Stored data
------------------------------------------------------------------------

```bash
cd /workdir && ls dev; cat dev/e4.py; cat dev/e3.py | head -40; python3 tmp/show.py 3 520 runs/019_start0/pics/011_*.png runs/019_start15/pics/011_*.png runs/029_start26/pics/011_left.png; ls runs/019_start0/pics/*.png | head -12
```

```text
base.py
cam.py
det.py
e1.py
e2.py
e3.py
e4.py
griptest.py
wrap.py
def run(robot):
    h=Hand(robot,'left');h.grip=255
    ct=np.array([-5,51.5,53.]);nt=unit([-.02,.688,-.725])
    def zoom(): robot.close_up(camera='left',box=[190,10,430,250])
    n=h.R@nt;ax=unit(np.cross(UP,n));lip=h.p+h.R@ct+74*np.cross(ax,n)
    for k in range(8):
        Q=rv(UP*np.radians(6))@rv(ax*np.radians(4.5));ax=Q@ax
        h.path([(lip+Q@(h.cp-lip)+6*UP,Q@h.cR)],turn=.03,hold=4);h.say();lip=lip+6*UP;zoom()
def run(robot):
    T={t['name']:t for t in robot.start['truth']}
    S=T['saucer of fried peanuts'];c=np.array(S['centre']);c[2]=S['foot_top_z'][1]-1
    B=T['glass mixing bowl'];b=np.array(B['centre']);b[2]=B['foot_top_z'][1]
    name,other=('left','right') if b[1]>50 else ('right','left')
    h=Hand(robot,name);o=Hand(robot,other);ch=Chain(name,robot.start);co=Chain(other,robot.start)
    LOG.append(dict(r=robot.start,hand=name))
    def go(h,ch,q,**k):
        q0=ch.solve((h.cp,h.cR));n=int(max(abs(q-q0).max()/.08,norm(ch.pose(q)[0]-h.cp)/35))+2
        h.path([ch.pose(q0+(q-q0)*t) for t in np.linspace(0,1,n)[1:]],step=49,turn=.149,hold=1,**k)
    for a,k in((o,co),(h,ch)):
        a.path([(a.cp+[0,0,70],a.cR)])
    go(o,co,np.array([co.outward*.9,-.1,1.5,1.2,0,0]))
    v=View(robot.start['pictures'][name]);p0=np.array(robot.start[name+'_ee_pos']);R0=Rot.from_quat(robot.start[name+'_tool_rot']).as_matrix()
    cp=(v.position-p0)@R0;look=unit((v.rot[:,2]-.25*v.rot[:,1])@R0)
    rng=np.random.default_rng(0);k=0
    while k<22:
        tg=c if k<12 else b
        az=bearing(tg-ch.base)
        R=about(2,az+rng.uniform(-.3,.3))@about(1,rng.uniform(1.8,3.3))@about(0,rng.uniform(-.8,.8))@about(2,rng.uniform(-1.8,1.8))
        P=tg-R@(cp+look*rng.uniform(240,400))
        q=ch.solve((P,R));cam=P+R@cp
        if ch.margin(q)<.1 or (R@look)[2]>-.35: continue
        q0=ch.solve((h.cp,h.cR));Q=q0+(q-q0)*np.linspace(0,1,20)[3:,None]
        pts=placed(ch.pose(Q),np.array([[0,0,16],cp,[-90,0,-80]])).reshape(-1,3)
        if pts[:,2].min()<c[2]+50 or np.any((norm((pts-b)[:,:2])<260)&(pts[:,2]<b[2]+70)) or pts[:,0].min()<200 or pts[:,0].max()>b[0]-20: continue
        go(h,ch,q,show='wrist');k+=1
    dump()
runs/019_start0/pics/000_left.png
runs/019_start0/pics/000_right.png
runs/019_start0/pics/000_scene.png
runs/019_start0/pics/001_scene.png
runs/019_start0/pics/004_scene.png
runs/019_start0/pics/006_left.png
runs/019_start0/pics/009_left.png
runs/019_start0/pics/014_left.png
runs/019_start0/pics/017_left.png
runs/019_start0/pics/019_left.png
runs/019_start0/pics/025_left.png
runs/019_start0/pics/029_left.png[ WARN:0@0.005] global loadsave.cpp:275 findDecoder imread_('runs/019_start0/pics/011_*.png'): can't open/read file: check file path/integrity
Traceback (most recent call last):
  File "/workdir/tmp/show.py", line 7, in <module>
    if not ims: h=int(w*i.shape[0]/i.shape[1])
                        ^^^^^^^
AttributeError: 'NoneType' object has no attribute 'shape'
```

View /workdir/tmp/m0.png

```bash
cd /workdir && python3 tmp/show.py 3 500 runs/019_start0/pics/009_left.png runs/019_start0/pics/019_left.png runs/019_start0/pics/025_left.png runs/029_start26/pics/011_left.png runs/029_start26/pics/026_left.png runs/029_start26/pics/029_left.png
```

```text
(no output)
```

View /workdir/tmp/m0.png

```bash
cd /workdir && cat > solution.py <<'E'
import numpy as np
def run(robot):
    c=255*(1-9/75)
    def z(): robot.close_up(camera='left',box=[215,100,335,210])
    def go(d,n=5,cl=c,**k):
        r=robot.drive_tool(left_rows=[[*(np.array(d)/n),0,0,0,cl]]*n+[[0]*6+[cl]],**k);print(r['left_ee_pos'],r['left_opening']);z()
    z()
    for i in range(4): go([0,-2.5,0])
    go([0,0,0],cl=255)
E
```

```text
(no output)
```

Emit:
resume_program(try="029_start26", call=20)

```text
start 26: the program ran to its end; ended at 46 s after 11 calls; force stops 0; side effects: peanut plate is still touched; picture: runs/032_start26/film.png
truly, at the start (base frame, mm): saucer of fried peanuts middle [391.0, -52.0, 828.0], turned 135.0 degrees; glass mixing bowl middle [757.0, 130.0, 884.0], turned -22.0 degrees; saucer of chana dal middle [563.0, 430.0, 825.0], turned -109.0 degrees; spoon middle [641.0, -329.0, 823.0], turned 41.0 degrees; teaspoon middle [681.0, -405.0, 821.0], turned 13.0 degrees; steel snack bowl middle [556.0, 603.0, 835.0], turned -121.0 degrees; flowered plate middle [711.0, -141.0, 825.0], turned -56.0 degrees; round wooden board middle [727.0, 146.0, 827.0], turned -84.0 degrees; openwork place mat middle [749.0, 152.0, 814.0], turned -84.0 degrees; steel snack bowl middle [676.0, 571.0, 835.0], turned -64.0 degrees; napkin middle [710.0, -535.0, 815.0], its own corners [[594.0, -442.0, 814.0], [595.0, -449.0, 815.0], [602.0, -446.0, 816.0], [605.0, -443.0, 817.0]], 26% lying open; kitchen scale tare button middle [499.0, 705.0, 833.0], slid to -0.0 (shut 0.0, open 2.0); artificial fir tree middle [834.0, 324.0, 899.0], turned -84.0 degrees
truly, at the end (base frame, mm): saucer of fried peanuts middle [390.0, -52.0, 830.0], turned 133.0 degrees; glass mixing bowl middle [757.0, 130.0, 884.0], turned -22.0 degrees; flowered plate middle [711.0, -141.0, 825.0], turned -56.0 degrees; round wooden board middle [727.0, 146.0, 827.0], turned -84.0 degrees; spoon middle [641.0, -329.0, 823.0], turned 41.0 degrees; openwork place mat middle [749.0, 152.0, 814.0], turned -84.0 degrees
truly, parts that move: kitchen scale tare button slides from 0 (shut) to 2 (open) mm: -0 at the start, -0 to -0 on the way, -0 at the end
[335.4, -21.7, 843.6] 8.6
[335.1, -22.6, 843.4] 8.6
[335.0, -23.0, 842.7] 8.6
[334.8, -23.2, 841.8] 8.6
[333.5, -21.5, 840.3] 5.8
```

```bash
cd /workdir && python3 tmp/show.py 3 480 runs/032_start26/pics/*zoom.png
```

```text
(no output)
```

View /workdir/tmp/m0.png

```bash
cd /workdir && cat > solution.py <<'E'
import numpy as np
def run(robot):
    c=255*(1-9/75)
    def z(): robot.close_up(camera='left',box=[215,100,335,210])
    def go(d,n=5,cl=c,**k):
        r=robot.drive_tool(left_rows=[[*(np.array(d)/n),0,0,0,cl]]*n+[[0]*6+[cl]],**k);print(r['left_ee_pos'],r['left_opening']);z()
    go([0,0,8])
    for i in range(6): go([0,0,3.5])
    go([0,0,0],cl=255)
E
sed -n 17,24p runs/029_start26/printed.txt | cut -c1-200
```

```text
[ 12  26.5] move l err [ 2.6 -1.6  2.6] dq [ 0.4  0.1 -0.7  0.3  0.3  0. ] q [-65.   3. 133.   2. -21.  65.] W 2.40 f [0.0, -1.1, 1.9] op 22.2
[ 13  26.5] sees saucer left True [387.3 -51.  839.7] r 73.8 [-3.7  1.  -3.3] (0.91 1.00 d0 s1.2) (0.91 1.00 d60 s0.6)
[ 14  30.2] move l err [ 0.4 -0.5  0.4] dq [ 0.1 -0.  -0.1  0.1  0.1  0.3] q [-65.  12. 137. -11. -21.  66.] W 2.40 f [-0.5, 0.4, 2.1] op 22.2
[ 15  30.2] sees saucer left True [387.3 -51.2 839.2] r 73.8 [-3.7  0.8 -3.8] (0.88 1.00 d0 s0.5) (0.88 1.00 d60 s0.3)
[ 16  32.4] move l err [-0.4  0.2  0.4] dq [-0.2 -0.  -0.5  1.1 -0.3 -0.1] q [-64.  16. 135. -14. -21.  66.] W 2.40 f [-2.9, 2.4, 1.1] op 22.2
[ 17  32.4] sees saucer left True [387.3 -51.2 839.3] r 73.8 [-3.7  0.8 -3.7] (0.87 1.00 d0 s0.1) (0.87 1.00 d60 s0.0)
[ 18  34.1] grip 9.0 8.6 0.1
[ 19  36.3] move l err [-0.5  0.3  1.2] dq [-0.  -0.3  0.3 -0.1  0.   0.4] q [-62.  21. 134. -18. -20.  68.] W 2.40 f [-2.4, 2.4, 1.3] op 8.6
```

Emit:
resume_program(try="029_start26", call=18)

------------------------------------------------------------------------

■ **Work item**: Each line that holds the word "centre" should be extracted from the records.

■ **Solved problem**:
    S=T['saucer of fried peanuts'];c=np.array(S['centre']);c[2]=S['foot_top_z'][1]-1
    B=T['glass mixing bowl'];b=np.array(B['centre']);b[2]=B['foot_top_z'][1]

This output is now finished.